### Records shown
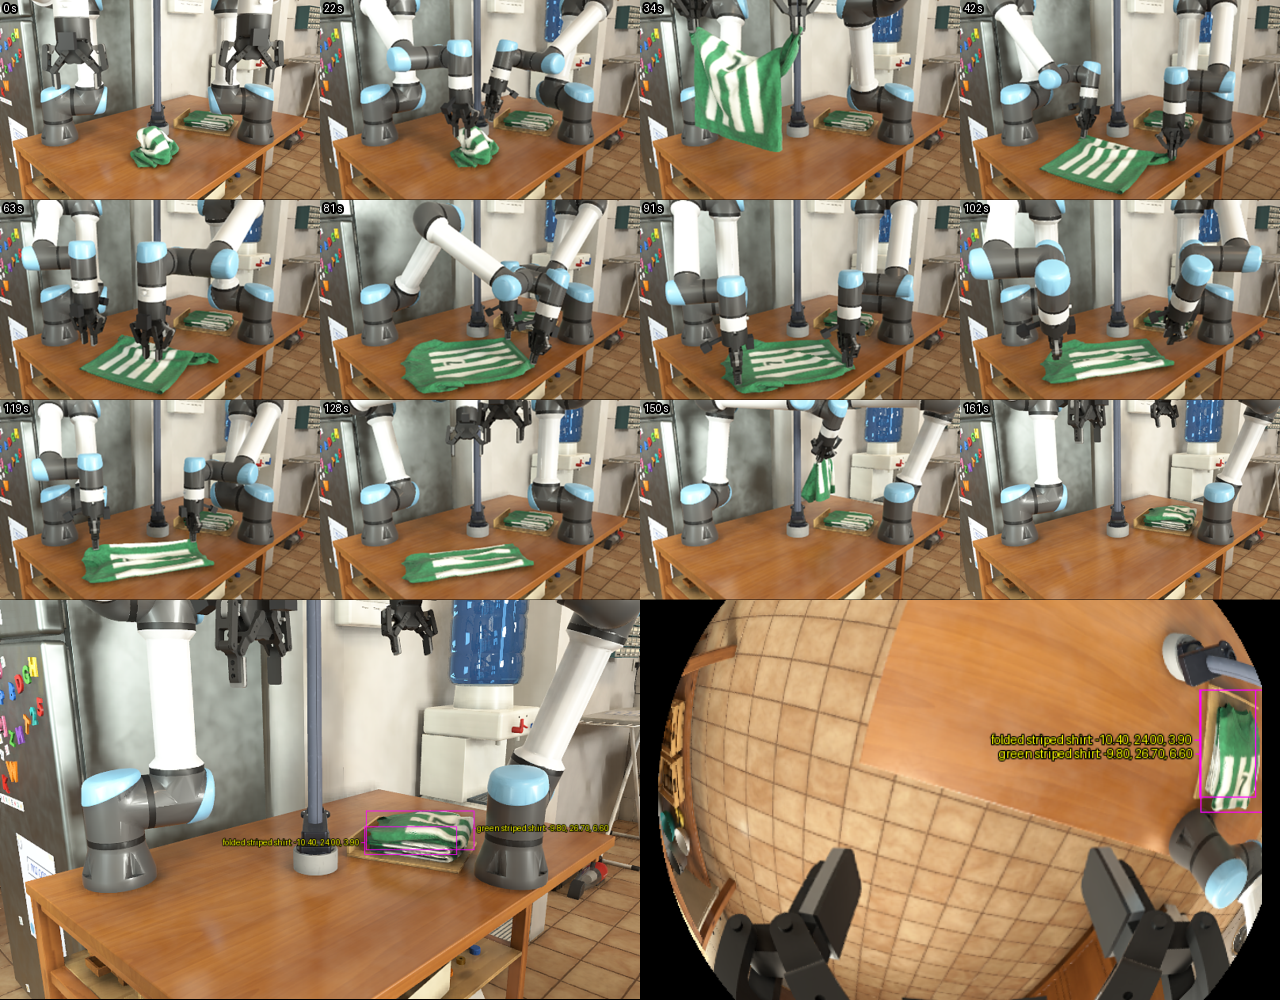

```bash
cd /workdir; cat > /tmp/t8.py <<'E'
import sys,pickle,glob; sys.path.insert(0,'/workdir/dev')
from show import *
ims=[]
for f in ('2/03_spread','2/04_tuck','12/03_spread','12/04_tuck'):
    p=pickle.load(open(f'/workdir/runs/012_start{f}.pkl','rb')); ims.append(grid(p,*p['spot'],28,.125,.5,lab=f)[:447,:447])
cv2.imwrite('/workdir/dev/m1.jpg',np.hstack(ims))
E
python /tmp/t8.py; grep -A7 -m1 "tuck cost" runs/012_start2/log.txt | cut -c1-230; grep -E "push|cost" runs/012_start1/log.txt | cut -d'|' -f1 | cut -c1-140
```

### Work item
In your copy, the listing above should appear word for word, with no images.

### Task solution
```bash
cd /workdir; cat > /tmp/t8.py <<'E'
import sys,pickle,glob; sys.path.insert(0,'/workdir/dev')
from show import *
ims=[]
for f in ('2/03_spread','2/04_tuck','12/03_spread','12/04_tuck'):
    p=pickle.load(open(f'/workdir/runs/012_start{f}.pkl','rb')); ims.append(grid(p,*p['spot'],28,.125,.5,lab=f)[:447,:447])
cv2.imwrite('/workdir/dev/m1.jpg',np.hstack(ims))
E
python /tmp/t8.py; grep -A7 -m1 "tuck cost" runs/012_start2/log.txt | cut -c1-230; grep -E "push|cost" runs/012_start1/log.txt | cut -d'|' -f1 | cut -c1-140
```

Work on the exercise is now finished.